Кино стоял не дыша. Он слышал, как Хуана снова прошептала древнее заклинание, и он слышал злой вражеский напев. Он не смел двинуться, он ждал, когда скорпион двинется первым, а тот насторожился, стараясь разведать, откуда ему грозит смерть. Рука отца тянулась вперед — тянулась медленно, ровно. Хвост с жалом дернулся кверху. И в эту минуту смеющийся Койотито качнул веревку, и скорпион сорвался с нее.
Рука отца метнулась поймать, схватить, но скорпион пролетел мимо, упал ребенку на плечо и, едва коснувшись его, вонзил жало. И тут Кино поймал скорпиона, и, хрипло вскрикнув, раздавил, расплющил его пальцами. Он швырнул это месиво себе под ноги и ударил по нему кулаком, а Койотито зашелся криком от боли. Но Кино бил, топтал врага до тех пор, пока на земляном полу не остался только мокрый след. Зубы у Кино были оскалены, глаза бешено горели, а в ушах гремела Песнь врага.
Но ребенок был уже на руках у Хуаны. Она нашла место укуса, начинавшее краснеть. Она прижалась к ранке губами, сплюнула и снова стала сосать, а Койотито все кричал и кричал.
Кино стоял рядом; он не знал, что делать, он только мешал Хуане.
На крик ребенка сбежались соседи.
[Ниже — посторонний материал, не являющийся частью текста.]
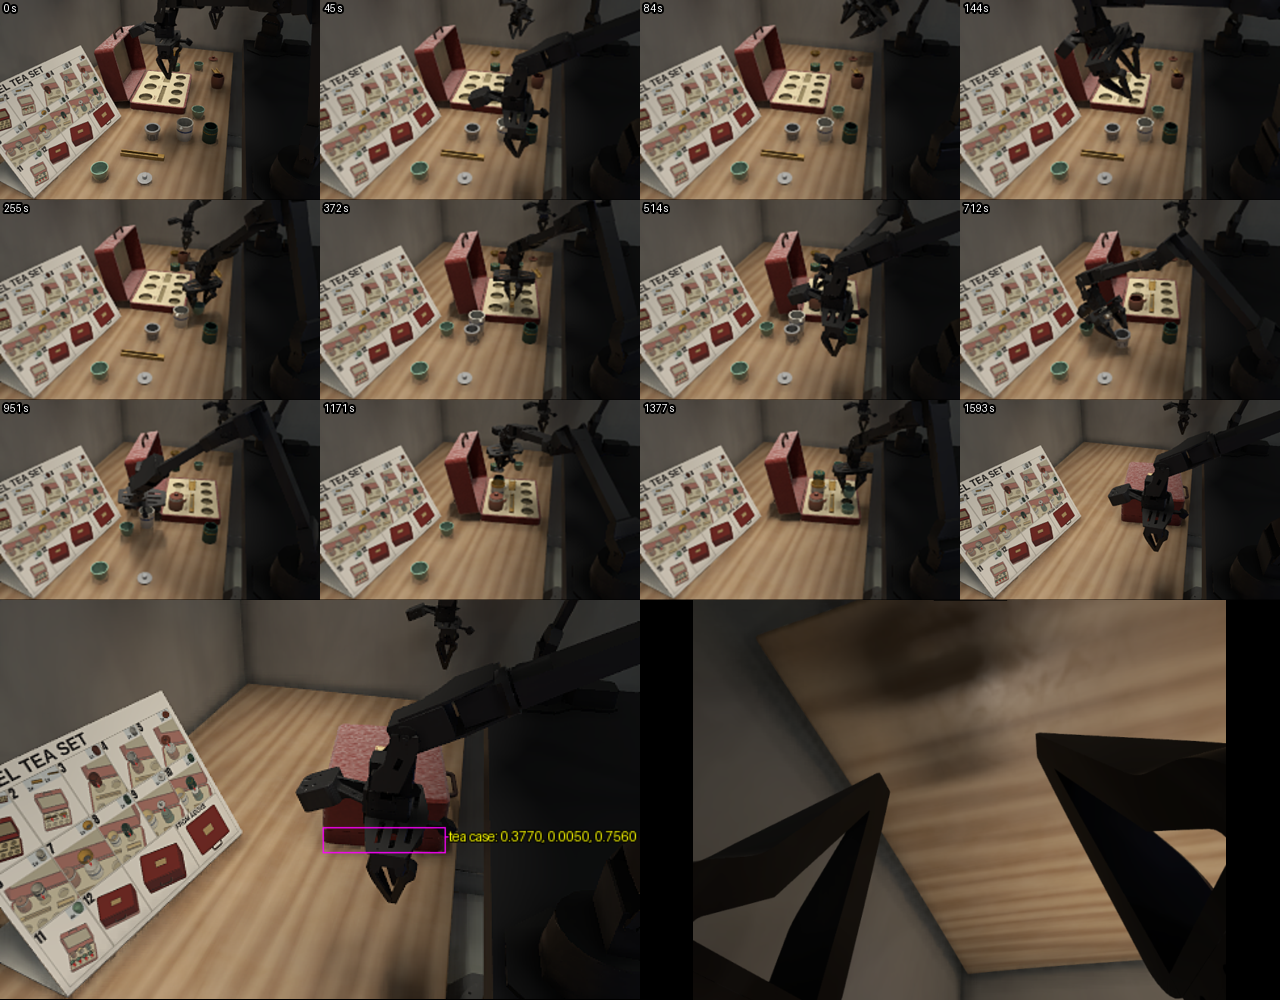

Они высыпали из своих хижин. Брат Кино Хуан Томас и его толстая жена Аполония и четверо их детей столпились в дверях, загородив вход, из-за них выглядывали другие, а один маленький мальчик пробрался между ногами взрослых, чтобы как следует все увидеть. И те, кто стоял впереди, передавали тем, кто стоял сзади: «Скорпион. Ребенка укусил скорпион».
Хуана оторвала губы от места укуса. Ранка чуть увеличилась и, обескровленная после высасывания, побелела по краям, но красный отек распространился дальше, вздувшись твердым лимфатическим бугорком. Эти люди знали, что такое скорпион. Взрослые тяжело болеют от его укуса, а ребенку недолго и умереть. Они знали, что сначала будет отек, и жар, и спазмы в горле, потом начнутся желудочные колики, а потом, если яд успел глубоко проникнуть в ранку, Койотито умрет. Но жгучая боль от укуса постепенно стихала. Крики Койотито переходили в стоны.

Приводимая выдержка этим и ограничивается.